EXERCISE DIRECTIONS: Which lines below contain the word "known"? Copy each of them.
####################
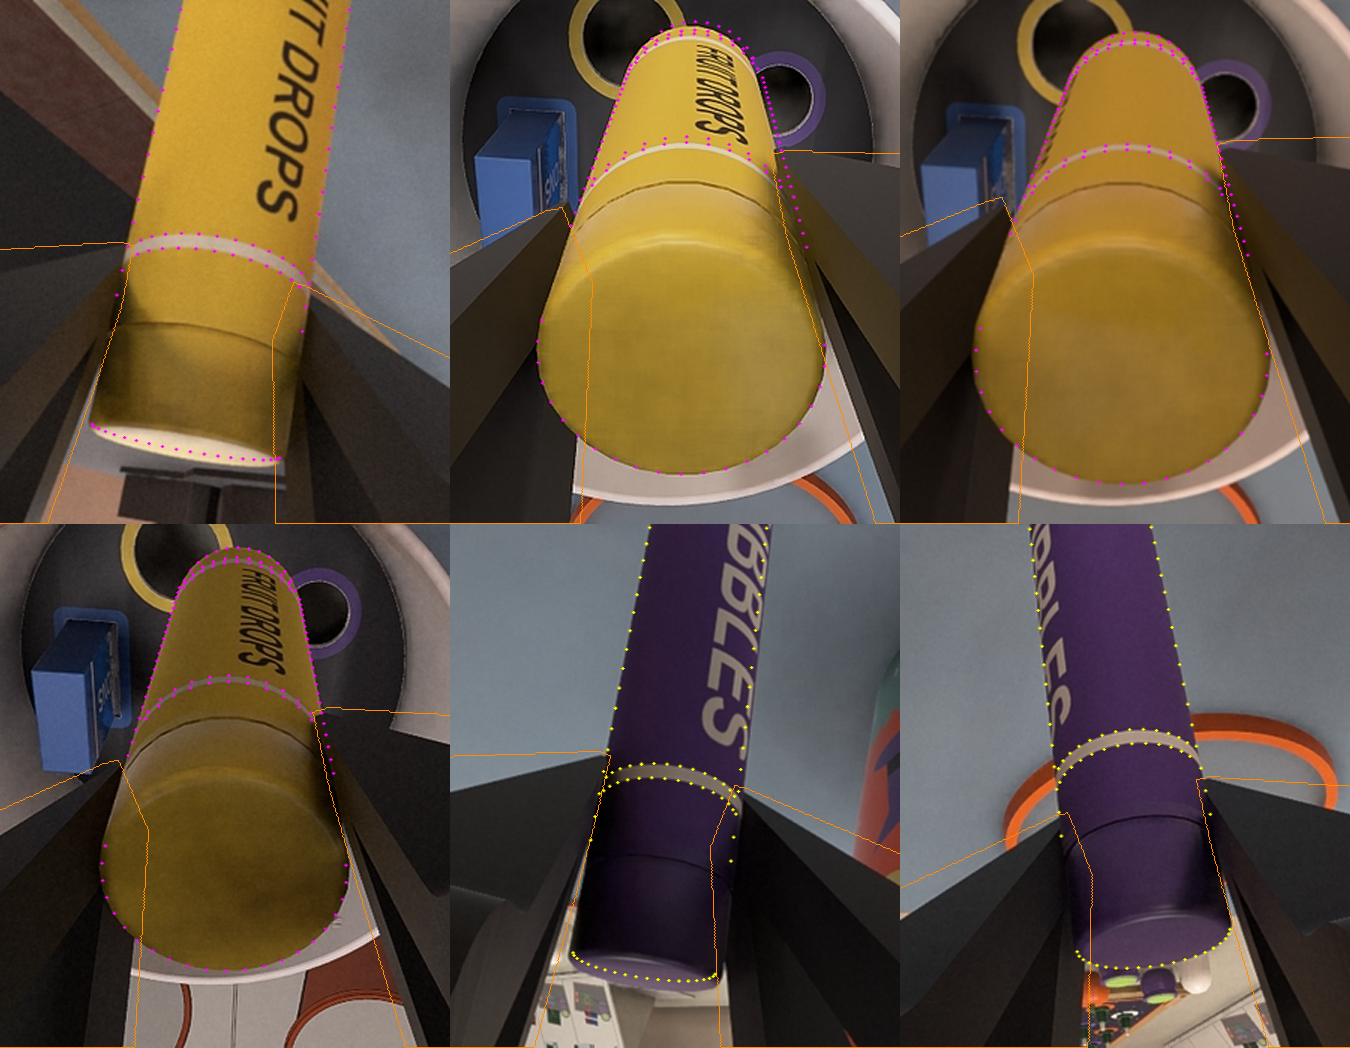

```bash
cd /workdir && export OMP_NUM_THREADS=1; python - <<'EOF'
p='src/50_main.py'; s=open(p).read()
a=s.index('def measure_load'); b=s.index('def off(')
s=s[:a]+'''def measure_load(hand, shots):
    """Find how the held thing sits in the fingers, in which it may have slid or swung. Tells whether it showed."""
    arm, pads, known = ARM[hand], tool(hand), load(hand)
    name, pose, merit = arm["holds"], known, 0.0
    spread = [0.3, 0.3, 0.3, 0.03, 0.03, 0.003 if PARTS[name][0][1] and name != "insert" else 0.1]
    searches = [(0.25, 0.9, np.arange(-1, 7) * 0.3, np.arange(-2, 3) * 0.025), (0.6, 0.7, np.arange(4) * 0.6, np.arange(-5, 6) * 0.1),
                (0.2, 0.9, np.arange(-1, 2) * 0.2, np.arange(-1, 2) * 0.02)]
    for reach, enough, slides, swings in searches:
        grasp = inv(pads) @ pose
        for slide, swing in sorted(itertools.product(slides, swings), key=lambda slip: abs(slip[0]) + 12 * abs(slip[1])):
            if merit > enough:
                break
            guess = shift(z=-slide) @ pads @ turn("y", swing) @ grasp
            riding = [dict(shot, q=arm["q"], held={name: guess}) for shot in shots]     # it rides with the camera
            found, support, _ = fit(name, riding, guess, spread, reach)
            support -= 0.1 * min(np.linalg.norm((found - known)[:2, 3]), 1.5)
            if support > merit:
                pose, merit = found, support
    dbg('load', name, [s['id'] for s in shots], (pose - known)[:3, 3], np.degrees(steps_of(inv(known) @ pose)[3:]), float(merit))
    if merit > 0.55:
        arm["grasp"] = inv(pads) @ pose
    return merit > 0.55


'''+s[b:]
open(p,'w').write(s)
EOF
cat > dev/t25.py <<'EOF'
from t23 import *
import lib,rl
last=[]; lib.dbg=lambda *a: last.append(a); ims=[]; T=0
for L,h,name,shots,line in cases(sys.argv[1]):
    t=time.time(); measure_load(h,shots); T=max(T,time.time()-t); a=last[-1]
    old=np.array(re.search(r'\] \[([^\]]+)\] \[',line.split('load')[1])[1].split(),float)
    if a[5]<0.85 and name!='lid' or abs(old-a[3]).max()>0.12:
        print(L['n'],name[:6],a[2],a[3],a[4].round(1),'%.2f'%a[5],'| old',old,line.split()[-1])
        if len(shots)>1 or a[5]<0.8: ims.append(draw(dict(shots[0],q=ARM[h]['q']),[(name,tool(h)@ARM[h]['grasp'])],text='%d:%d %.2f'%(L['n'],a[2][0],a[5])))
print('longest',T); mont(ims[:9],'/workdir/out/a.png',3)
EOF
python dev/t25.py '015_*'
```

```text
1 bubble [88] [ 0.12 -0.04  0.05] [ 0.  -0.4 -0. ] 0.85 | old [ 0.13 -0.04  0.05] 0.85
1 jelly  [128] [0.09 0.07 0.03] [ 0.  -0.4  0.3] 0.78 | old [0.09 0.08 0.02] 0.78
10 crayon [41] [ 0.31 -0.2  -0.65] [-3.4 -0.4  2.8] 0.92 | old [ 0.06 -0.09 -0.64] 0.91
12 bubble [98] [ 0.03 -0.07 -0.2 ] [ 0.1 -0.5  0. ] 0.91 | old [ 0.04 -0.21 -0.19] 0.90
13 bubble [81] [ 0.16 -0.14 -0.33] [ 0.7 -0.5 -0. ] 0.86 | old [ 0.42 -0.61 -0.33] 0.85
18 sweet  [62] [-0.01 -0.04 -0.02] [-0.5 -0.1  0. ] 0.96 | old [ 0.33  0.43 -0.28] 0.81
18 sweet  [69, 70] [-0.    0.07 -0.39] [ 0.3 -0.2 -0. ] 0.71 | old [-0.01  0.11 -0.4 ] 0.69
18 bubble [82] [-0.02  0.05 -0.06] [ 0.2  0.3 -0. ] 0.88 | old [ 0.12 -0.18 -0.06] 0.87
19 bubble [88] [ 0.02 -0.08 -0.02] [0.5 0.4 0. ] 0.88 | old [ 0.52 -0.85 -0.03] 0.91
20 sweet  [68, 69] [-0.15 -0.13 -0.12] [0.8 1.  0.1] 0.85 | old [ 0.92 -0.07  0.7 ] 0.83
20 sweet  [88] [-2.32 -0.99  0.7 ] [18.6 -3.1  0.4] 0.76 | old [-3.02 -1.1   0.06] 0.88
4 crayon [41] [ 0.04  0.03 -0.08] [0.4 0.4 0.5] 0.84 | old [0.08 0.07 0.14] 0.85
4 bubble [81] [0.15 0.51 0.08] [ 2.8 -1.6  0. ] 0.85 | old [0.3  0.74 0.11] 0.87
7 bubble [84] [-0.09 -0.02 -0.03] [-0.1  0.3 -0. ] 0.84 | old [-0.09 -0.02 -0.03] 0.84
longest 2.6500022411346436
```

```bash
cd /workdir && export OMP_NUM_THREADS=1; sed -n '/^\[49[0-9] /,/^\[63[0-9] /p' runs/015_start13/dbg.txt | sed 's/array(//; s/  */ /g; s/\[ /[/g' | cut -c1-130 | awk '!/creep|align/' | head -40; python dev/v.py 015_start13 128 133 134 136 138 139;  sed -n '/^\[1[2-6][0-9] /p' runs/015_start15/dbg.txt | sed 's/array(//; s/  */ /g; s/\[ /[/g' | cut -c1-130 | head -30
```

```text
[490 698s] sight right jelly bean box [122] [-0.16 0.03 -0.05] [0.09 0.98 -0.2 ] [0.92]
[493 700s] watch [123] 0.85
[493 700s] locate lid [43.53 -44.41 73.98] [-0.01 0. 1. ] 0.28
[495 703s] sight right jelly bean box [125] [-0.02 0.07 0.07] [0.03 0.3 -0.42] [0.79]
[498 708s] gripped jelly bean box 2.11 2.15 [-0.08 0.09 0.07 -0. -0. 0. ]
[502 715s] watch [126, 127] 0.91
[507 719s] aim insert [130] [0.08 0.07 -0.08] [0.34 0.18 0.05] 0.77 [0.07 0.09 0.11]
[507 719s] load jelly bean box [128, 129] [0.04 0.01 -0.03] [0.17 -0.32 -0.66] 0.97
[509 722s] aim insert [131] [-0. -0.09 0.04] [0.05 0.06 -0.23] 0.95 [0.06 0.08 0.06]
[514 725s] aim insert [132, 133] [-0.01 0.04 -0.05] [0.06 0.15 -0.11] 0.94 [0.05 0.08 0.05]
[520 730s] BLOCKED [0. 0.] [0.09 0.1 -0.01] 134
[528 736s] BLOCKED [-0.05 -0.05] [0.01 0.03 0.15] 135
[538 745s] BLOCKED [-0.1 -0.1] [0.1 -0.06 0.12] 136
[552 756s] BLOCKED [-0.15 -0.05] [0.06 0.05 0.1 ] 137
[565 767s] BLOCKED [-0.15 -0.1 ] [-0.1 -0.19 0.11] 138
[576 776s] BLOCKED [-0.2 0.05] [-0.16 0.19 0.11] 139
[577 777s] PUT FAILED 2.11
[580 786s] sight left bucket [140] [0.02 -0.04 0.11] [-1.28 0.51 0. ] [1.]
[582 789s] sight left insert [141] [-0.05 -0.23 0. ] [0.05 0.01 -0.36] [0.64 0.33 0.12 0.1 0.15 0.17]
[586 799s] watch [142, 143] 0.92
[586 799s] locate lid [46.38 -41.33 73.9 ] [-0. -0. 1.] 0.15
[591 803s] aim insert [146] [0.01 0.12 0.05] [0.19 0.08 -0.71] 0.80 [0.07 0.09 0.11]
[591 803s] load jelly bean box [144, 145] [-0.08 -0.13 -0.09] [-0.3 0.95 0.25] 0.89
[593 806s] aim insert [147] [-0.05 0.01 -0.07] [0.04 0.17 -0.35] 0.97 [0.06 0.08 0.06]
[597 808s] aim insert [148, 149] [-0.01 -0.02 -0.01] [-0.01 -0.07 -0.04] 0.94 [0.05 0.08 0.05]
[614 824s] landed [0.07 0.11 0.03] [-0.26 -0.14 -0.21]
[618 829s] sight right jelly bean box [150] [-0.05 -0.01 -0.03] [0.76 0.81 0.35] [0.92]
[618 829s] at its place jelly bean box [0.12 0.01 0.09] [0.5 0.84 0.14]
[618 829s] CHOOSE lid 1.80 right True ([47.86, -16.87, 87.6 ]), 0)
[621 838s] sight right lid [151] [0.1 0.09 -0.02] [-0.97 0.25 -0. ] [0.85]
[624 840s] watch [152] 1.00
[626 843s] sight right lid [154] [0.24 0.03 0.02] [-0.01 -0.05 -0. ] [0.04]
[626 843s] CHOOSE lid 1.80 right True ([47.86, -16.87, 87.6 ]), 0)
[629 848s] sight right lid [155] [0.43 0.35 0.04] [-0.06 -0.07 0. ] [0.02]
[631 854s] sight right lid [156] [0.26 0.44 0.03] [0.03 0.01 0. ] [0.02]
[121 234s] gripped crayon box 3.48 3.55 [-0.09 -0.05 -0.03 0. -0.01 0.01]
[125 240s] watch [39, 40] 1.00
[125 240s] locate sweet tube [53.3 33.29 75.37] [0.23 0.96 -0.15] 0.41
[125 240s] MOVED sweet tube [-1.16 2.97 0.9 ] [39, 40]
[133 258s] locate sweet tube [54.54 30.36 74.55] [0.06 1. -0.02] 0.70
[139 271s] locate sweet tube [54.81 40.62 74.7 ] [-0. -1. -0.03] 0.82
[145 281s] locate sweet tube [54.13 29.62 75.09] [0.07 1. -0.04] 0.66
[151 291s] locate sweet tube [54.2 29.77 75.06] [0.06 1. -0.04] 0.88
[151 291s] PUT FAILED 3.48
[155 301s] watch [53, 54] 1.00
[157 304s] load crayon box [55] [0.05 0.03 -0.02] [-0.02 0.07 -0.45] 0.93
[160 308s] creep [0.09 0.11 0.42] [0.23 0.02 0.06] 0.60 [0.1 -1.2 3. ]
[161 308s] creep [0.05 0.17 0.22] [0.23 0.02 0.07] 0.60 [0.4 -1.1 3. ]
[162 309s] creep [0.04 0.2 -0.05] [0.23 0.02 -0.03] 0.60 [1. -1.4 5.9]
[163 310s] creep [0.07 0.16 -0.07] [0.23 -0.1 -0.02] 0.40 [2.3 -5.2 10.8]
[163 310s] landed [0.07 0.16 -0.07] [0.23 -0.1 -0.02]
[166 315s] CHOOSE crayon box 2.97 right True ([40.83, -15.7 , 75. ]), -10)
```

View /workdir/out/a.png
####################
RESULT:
    arm, pads, known = ARM[hand], tool(hand), load(hand)
    name, pose, merit = arm["holds"], known, 0.0
            support -= 0.1 * min(np.linalg.norm((found - known)[:2, 3]), 1.5)
    dbg('load', name, [s['id'] for s in shots], (pose - known)[:3, 3], np.degrees(steps_of(inv(known) @ pose)[3:]), float(merit))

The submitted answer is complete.